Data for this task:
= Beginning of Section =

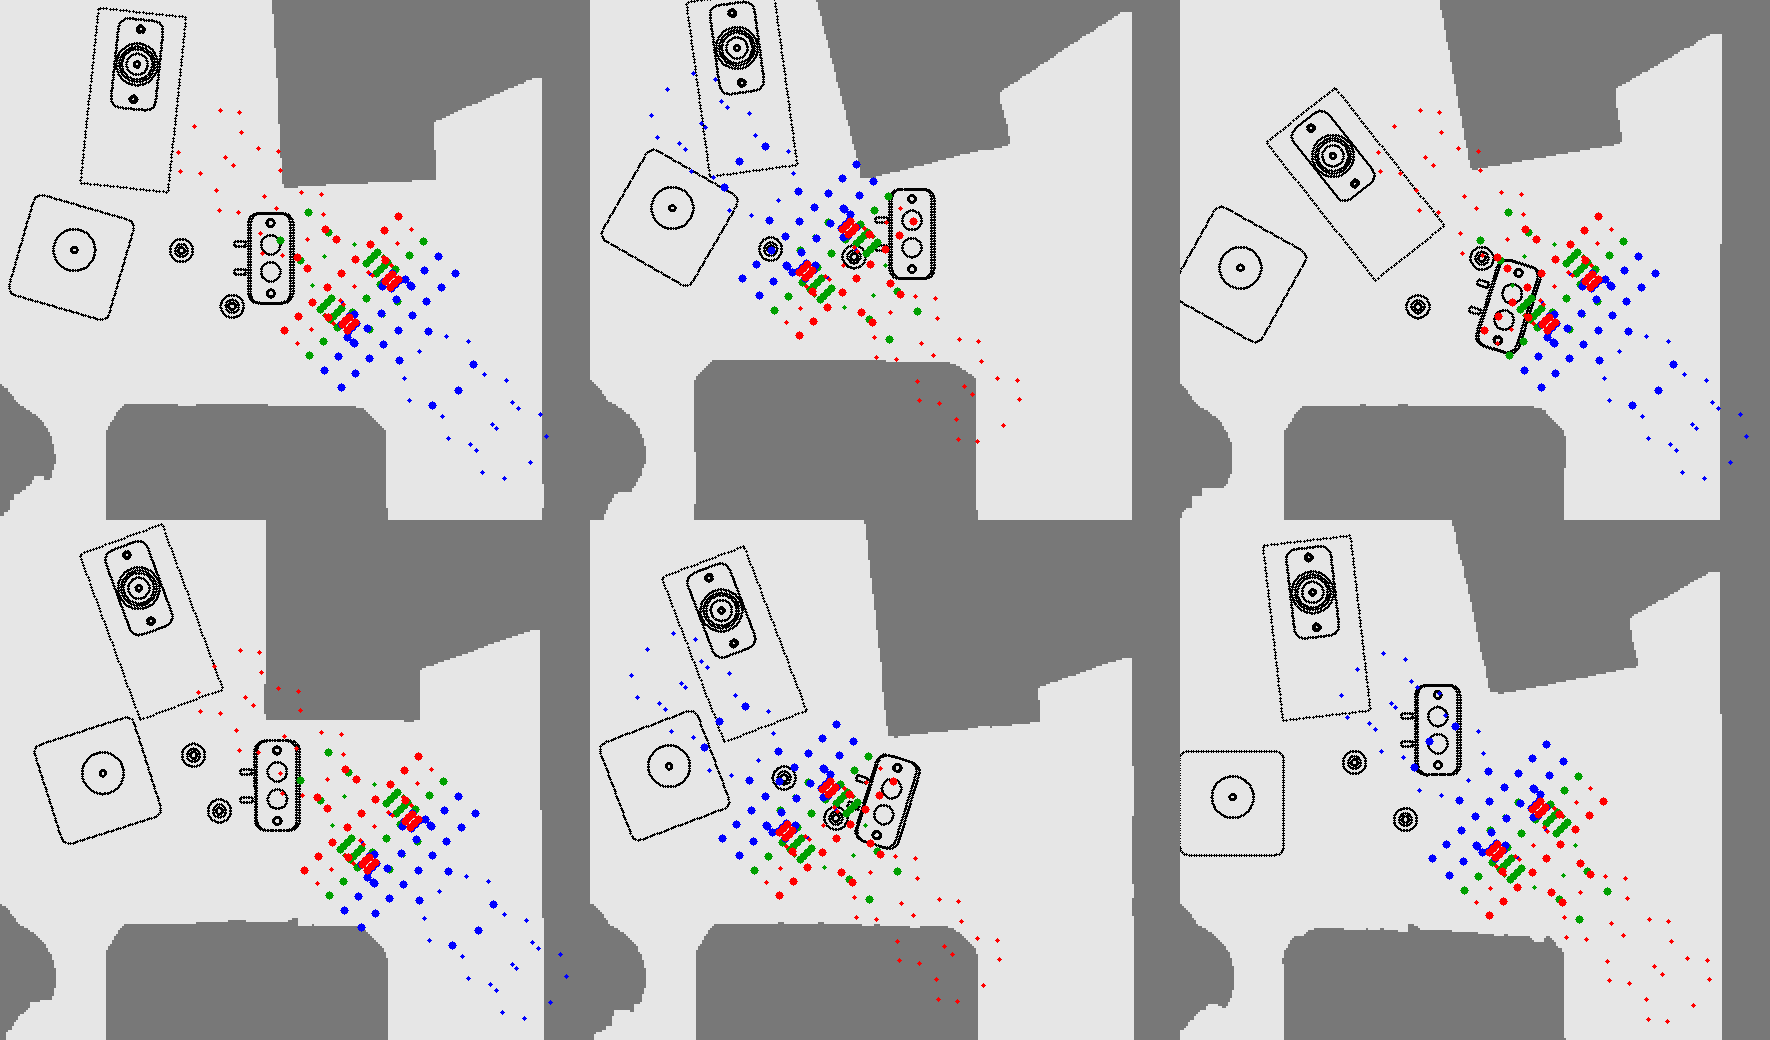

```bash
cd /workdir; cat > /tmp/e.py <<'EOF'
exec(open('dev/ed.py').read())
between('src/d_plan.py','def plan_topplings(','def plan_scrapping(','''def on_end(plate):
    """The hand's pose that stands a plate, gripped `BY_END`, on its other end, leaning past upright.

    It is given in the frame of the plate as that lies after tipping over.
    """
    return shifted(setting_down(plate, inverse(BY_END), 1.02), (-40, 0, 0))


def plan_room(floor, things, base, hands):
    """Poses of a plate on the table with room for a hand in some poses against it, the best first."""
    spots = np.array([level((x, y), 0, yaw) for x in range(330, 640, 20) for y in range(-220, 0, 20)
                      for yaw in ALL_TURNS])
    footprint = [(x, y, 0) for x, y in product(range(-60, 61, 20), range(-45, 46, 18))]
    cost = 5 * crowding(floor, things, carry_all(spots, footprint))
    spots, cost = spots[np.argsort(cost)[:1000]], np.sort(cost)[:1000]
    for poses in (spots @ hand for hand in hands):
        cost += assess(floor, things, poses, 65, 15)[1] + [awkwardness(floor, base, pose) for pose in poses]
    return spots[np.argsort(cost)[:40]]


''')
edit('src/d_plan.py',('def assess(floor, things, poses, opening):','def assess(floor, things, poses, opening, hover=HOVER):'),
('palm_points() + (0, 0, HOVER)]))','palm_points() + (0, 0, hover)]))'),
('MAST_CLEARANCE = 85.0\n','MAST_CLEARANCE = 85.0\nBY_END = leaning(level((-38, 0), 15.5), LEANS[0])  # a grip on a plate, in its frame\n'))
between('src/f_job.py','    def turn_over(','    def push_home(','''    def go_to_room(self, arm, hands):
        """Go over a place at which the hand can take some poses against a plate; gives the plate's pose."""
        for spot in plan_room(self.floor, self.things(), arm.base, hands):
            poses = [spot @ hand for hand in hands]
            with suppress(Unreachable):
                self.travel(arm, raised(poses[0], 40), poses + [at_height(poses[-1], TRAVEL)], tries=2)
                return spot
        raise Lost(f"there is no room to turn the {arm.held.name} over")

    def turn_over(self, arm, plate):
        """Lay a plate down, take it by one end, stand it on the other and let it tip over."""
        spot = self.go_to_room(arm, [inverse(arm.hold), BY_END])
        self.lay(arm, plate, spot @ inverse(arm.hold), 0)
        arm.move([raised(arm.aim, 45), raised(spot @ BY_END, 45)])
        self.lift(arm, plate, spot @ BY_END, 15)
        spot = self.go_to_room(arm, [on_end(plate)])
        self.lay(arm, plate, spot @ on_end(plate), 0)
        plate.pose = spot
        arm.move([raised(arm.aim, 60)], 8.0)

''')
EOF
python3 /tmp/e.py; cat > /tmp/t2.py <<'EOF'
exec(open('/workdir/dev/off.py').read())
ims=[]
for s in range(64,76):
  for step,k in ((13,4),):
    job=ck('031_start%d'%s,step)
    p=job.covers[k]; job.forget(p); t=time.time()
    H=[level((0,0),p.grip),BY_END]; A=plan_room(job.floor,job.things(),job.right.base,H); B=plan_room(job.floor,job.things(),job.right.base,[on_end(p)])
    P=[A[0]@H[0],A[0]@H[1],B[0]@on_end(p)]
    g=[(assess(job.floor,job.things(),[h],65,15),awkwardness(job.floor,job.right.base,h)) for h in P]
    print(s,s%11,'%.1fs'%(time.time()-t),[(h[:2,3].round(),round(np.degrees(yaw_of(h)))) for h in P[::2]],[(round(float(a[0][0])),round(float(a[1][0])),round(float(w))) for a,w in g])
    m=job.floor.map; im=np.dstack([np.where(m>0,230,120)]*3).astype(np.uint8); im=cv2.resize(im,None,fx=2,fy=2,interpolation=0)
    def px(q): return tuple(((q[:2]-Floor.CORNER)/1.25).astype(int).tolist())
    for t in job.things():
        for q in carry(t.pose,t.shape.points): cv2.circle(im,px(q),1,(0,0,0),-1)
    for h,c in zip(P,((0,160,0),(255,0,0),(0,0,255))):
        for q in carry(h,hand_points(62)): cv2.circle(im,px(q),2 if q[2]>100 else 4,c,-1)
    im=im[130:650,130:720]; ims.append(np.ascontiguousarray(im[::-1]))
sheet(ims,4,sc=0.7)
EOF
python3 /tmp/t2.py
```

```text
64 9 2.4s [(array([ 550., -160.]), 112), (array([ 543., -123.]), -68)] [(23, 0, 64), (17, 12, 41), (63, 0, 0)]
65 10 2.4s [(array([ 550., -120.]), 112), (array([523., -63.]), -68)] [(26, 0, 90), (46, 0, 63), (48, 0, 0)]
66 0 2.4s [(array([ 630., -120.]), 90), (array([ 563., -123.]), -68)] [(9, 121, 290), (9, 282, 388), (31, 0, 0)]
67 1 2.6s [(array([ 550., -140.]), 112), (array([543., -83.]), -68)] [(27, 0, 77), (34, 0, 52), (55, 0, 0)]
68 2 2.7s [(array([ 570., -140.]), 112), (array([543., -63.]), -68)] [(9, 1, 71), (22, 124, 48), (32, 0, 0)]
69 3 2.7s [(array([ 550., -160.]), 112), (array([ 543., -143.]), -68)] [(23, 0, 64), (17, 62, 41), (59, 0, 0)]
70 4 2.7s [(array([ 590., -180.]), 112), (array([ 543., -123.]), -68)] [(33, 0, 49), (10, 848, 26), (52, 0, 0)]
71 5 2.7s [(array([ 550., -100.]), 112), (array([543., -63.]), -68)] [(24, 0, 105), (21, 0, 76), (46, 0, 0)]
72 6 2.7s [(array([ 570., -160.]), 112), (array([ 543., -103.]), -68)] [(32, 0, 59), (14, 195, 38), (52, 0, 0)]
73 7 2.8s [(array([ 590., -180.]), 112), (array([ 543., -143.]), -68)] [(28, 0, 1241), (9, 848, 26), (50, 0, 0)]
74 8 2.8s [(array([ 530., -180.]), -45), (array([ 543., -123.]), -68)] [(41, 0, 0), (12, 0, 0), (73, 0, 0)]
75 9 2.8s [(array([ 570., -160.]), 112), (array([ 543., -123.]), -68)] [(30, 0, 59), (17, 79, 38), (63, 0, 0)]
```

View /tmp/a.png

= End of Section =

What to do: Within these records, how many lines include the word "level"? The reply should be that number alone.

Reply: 3